Diane Greene shares insight at Dreamforce conference

CS alumna Diane Greene (M.S. '88) sat down with Ginni Rometty and Marc Benioff at the Dreamforce conference last week to talk about women leaders in tech.  Greene, who is currently the CEO of Google Cloud, started out designing offshore oil structures and systems before becoming a software engineer.  She founded several successful companies, most notably VMware, which created the market for virtualization.  She and Rometty, who is the CEO of IBM, stand among the ranks of the tech giants of industry--almost all of whom are men.   They discussed their careers, leadership philosophies, and how they approach their responsibilites as women in power.

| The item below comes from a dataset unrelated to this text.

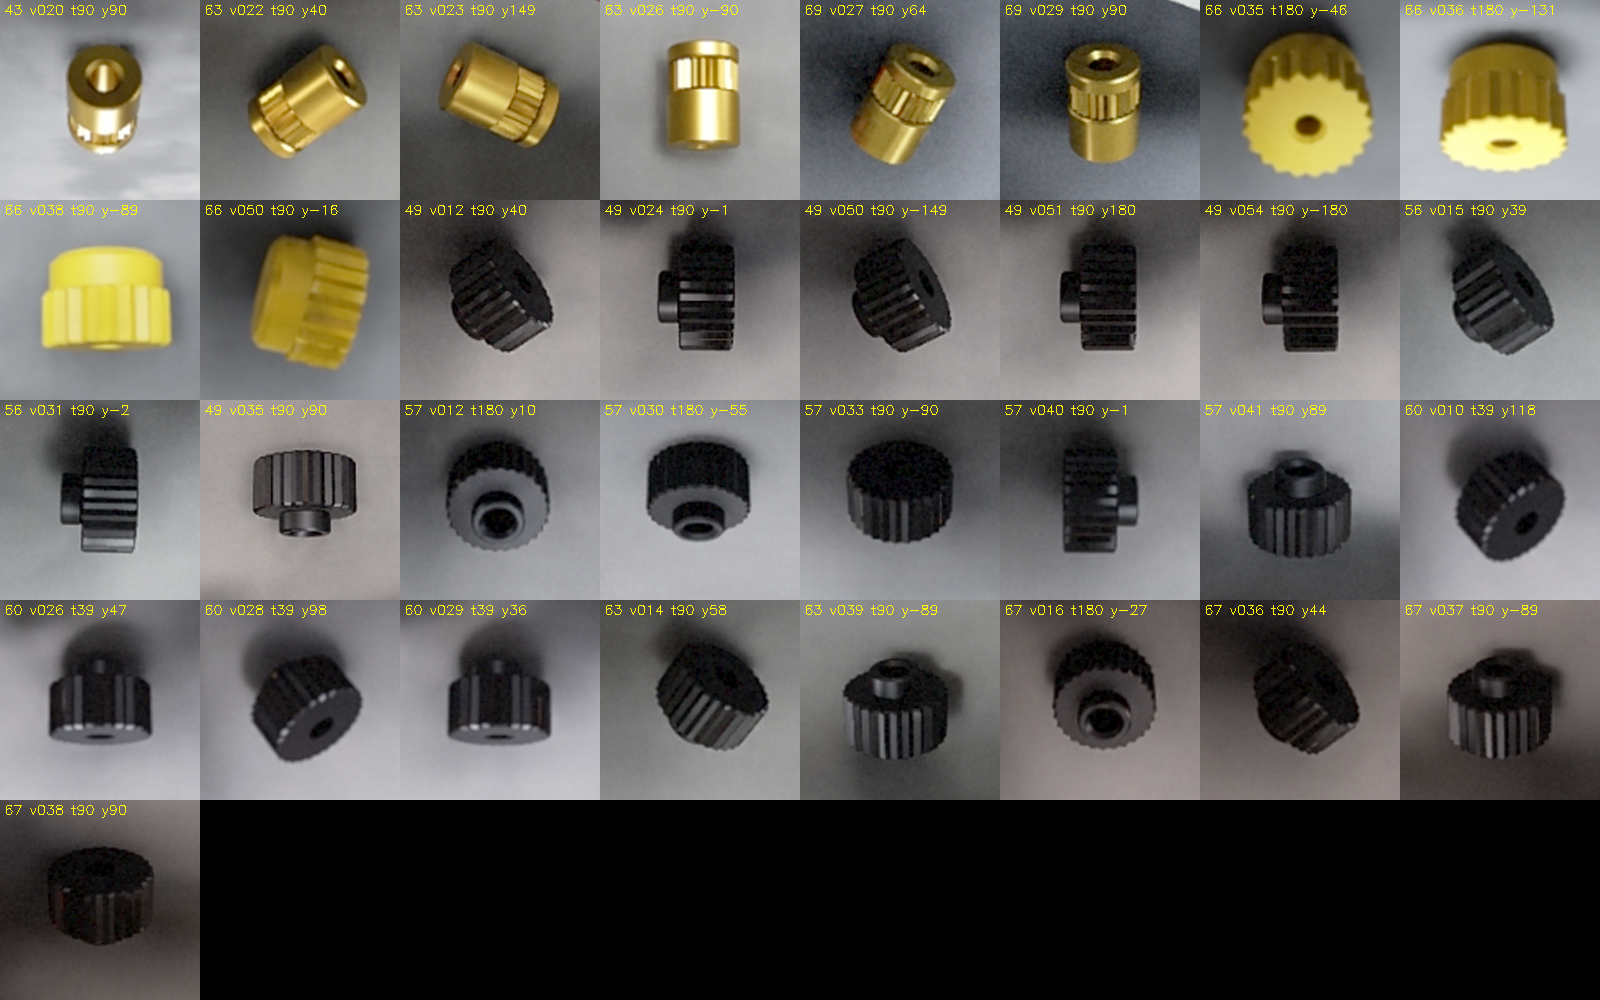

Wu-Fu Chen elected to Crown Bioscience Board of Directors

CS alumnus Wu-Fu Chen (Ph.D. '77) has been elected to the Board of Directors of Crown Bioscience Inc., a global drug discovery and development company.  Chen is the Co-Founder and Managing Partner of Acorn Campus Ventures and Partner Emeritus at Mobility Ventures LLC.  He started more than a dozen companies, including Cascade Communications (IPO in Nasdaq, $10B) and Xinwei Telecom (IPO in China, near $30B).  Forbes Magazine ranked Chen as one of the Top 100 Venture Investors in the U.S. and he was recognized by Red Herring magazine as one of the “Top Ten Entrepreneurs of 2000”.   He has been featured on the front page of the Wall Street Journal and was once called the “Most Influential Person” in optical networking by Light Reading magazine.